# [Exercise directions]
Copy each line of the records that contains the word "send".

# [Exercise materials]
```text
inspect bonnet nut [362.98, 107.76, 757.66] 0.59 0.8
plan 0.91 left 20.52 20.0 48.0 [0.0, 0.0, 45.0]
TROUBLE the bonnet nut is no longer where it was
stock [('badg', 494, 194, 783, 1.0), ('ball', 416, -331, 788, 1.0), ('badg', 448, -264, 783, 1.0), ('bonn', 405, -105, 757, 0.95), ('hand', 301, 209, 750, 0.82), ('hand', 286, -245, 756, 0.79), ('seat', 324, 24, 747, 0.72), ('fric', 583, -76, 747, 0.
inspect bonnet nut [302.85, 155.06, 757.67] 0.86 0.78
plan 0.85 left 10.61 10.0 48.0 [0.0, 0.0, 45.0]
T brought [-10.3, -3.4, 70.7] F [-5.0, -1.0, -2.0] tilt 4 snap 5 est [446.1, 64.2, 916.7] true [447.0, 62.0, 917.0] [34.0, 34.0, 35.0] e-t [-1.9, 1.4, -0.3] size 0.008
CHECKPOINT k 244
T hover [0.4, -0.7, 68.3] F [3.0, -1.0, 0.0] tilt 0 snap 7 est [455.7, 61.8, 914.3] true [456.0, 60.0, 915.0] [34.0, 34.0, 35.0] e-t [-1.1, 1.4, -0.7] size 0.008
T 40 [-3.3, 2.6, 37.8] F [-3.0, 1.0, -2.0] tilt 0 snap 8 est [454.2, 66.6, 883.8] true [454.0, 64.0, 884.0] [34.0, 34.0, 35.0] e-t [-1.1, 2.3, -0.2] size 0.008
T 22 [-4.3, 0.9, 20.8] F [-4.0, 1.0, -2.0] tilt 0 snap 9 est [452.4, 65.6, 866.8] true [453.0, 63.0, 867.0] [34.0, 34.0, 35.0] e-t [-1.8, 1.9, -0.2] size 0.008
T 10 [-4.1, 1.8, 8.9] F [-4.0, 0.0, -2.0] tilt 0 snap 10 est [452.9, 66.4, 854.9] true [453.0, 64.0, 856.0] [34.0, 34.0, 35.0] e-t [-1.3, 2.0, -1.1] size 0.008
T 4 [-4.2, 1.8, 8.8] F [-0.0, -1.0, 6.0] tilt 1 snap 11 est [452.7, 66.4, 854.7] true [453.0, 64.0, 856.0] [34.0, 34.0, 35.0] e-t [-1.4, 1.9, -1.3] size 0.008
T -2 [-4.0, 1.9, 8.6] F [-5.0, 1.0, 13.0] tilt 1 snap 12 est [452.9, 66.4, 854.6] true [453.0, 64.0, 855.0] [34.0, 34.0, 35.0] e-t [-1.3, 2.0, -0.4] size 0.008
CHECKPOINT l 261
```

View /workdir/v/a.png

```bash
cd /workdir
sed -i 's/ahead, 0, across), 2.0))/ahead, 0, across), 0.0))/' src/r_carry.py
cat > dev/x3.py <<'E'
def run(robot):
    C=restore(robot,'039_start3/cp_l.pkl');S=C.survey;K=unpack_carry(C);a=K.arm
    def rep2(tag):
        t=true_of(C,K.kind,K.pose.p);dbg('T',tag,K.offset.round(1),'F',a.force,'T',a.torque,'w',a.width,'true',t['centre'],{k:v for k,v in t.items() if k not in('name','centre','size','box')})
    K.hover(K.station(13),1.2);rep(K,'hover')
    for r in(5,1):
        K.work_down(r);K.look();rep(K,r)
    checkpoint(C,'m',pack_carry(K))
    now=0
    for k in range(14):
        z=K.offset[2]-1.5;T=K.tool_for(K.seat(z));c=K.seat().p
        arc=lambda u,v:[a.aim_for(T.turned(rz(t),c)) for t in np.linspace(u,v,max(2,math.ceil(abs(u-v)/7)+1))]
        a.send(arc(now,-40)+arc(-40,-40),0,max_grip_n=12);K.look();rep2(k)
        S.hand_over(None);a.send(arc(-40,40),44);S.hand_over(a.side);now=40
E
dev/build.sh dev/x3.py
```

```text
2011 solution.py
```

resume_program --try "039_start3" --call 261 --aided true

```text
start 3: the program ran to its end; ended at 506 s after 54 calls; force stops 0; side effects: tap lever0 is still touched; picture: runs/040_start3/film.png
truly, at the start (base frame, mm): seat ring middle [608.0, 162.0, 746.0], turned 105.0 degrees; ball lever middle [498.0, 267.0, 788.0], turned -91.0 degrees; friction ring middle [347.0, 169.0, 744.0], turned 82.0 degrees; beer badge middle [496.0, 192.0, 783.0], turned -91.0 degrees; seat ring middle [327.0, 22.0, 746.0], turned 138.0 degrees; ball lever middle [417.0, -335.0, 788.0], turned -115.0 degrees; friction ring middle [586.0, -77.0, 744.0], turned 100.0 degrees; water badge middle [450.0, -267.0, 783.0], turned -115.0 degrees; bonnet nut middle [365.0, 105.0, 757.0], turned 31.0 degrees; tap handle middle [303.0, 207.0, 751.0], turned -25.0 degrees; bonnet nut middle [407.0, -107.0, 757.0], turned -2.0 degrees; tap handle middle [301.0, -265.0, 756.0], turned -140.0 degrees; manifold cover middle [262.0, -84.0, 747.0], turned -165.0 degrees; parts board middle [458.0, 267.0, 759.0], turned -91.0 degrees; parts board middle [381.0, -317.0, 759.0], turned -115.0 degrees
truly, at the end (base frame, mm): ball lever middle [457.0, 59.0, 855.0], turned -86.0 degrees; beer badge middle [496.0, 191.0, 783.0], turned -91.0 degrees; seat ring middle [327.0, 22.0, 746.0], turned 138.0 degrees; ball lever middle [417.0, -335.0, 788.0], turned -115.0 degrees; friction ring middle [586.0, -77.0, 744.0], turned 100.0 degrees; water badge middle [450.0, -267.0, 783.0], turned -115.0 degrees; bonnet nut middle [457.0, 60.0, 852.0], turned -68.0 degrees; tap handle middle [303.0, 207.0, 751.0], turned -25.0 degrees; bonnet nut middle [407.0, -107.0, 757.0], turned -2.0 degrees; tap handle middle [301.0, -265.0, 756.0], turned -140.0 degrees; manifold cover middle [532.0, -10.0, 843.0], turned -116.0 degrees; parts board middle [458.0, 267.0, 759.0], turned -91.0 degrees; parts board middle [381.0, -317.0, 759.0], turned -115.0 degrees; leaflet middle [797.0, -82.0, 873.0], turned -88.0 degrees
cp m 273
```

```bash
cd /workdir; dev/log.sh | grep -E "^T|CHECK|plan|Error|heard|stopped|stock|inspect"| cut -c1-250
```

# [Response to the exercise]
        a.send(arc(now,-40)+arc(-40,-40),0,max_grip_n=12);K.look();rep2(k)
        S.hand_over(None);a.send(arc(-40,40),44);S.hand_over(a.side);now=40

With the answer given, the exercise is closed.